С няней ходил я в Александровский сад, а чаще – в Нарышкинский сквер. Я ехал на трехколесном велосипеде, а няня шла рядом. Узкая полоса тротуара перед выступающим вперед крыльцом университетской типографии была покрыта чугунной плитой с нарезками. Проезжать по ней мне казалось очень опасно и трудно, плита же под колесами велосипеда глухо гремела, и от нарезов по велосипеду бежала жесткая дрожь, от которой в локтях становилось щекотно. В сквере была отгороженная площадка для детских игр. Няньки сидели кругом на лавочках – то был настоящий клуб нянек и гувернанток, а кстати, и рекомендательная контора. К няне моей то и дело подходили какие-то женщины в толстых «дипломатах» и непременно – с толстым клетчатым или серым платком на руке. Подсаживаясь, они каким-то льстивым и таинственным голосом говорили:
– Миленькая, не слыхали ли местечка?
Это «местечко» казалось мне чем-то таинственным, чем-то вроде сердечка: оно где-то бьется часто и мелко, как часики, – иногда его, вероятно, можно расслышать, но как, и где, и почему именно няня могла его слышать, и зачем оно нужно всем этим женщинам?

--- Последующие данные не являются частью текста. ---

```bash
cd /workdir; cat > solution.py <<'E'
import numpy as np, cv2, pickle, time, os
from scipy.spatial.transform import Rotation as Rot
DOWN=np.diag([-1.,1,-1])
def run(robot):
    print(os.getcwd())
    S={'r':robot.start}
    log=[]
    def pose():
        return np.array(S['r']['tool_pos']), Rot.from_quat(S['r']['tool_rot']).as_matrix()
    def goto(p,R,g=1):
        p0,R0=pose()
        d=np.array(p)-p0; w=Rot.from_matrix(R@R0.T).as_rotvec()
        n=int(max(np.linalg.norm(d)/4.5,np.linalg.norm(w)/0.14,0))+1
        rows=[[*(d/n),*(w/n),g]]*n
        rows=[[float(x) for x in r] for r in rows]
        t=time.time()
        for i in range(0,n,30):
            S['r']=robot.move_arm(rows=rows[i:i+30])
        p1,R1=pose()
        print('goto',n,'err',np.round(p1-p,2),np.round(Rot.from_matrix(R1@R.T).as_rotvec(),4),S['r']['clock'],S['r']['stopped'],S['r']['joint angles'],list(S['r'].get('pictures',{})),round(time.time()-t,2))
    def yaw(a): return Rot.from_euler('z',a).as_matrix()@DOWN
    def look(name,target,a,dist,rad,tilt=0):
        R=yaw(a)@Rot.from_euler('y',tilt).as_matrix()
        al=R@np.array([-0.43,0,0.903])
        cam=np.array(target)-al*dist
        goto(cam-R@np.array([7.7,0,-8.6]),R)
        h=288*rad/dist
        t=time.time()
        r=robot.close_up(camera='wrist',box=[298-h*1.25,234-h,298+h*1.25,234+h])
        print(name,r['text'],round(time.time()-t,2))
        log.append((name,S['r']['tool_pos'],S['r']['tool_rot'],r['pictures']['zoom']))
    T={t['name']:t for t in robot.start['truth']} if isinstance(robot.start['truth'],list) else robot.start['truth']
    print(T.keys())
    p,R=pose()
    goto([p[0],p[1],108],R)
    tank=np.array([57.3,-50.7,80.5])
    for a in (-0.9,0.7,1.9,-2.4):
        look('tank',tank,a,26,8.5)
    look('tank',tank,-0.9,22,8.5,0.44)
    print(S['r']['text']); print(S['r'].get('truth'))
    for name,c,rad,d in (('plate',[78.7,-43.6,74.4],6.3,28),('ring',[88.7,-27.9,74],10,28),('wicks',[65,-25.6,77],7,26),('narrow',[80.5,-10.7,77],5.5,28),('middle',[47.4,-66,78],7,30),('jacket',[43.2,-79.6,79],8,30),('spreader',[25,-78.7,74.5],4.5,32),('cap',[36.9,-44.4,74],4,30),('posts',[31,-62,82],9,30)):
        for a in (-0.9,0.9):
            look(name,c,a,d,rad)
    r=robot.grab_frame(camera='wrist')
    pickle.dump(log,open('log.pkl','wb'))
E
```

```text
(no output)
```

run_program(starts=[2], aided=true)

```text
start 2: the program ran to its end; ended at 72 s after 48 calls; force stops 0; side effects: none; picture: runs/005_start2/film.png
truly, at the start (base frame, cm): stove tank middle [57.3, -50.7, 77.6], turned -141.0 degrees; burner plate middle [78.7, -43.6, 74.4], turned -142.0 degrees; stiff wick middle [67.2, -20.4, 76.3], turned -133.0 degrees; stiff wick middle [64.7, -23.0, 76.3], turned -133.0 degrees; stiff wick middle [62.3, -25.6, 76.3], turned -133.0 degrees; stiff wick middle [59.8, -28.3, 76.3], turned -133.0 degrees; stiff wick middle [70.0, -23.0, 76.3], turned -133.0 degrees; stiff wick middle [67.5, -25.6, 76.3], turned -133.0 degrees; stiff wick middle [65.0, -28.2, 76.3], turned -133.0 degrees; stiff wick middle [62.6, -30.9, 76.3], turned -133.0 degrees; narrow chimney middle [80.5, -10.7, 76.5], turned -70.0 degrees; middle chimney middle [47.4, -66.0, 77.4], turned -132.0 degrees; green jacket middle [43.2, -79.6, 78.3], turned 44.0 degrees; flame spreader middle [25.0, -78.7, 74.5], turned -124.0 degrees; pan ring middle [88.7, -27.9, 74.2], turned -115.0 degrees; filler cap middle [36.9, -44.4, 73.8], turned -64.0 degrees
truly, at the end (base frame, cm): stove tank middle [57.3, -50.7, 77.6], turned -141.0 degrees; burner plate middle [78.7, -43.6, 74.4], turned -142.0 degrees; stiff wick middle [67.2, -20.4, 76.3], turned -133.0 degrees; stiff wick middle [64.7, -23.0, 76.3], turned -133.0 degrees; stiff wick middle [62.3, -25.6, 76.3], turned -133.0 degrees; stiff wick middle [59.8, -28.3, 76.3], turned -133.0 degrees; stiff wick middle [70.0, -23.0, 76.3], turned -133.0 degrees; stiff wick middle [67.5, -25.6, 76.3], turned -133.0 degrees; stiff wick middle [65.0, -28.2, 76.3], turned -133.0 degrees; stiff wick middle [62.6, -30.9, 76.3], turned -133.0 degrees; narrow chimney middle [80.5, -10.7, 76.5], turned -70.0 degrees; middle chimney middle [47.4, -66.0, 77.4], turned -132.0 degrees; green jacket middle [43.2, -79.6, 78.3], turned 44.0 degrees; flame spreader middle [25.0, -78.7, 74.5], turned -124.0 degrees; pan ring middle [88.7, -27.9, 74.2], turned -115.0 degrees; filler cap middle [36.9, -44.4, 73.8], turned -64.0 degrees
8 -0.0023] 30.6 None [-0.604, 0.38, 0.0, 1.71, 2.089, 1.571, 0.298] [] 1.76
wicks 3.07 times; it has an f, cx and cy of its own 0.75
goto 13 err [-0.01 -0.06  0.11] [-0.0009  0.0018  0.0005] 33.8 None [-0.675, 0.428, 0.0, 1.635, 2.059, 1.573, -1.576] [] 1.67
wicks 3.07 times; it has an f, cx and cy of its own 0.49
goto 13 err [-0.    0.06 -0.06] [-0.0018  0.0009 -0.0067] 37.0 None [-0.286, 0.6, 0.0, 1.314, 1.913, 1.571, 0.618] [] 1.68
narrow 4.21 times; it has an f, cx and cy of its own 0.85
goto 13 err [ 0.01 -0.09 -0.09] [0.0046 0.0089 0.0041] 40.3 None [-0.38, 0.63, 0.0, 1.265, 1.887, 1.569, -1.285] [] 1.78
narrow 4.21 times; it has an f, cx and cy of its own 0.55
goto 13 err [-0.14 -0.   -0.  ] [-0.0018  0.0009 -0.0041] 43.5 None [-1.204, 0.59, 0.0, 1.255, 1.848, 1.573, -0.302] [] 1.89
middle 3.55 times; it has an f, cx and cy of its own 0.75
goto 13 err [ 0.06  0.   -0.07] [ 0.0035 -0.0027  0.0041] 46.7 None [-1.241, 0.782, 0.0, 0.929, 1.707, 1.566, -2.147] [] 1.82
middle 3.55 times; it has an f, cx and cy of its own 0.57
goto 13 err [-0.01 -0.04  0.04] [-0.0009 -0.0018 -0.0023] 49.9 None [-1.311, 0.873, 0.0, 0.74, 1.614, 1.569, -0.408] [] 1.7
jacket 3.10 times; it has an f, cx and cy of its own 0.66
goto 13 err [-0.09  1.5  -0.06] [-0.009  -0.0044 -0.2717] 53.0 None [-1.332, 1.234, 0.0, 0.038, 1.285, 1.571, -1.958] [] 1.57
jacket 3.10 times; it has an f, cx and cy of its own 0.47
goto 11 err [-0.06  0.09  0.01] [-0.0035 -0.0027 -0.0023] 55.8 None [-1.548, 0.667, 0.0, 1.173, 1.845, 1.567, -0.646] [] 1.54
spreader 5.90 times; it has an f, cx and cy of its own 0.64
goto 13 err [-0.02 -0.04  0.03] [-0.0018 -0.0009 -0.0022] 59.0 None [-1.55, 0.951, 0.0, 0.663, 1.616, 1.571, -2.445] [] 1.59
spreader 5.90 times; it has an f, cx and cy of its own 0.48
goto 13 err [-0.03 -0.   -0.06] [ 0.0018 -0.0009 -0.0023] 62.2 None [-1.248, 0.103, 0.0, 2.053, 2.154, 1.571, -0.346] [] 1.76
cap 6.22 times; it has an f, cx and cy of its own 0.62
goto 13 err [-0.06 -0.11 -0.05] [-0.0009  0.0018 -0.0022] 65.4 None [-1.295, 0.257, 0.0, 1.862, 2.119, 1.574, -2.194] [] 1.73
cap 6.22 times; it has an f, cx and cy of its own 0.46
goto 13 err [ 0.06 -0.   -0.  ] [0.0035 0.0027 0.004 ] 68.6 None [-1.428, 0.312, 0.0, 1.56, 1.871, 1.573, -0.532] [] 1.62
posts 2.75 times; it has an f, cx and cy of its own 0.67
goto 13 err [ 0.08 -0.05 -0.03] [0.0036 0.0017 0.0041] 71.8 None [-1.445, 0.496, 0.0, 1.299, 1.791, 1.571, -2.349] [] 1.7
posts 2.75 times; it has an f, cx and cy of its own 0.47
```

В 1918 году, когда большевиками овладела мания ставить памятники, на этой площадке водрузили почему-то памятник Генриху Гейне. Какой-то чахоточный господин с бородкой сидел в кресле, а у ног, ластясь, примостилась полуголая баба с распущенными космами – не то Лорелея, не то Муза. Памятник сделан был из какой-то белой дряни и внутри пуст.
Зимой 1921 года я проходил мимо него. У Гейне нос был совсем черный, а у Лорелеи отбили зад, на месте которого образовалась дыра, наполненная грязной бумагой, жестянками и всяким мусором. Детей не было, не было даже ворон на голых деревьях.
Однажды, когда мы с няней шли домой и собирались переходить улицу, городовой нас остановил, и в ту же минуту по коночным рельсам, у самой ограды сквера, в трех шагах от меня, проехала открытая коляска. Толстый кучер правил парою вороных лошадей, шедших тяжелым, медленным «тропцем». В коляске, ближе ко мне, сидела дама, вся в черном, а рядом с ней человек в военном мундире. Кто-то рядом сказал: «Государь!» Няня сдернула с меня шапочку. Я хорошо разглядел и навсегда запомнил повернутое к государыне лицо Александра III, с ровно подстриженной бородой, лицо, показавшееся мне милым и добрым в своей крупной, мясистой мягкости, и тяжелый взгляд из-под бровей, крепко сдвинутых.
Государь мне очень понравился. В тот же день (или на другой день) мы с няней пошли смотреть его на площадь перед генерал-губернаторским домом. Толпа ждала его выхода и долго ревела «ура», когда на балкон вышла группа военных, в которой я не успел различить государя. Вечером на Большой Дмитровке горела иллюминация. От фонаря к фонарю на проволоках висели разноцветные шкалики, а на тумбах вдоль тротуара, чадя и шипя, полыхали плошки. Их пляшущие огни делали страшными лица прохожих, и страшными мне казались огромные тени флагов, летавшие по домам.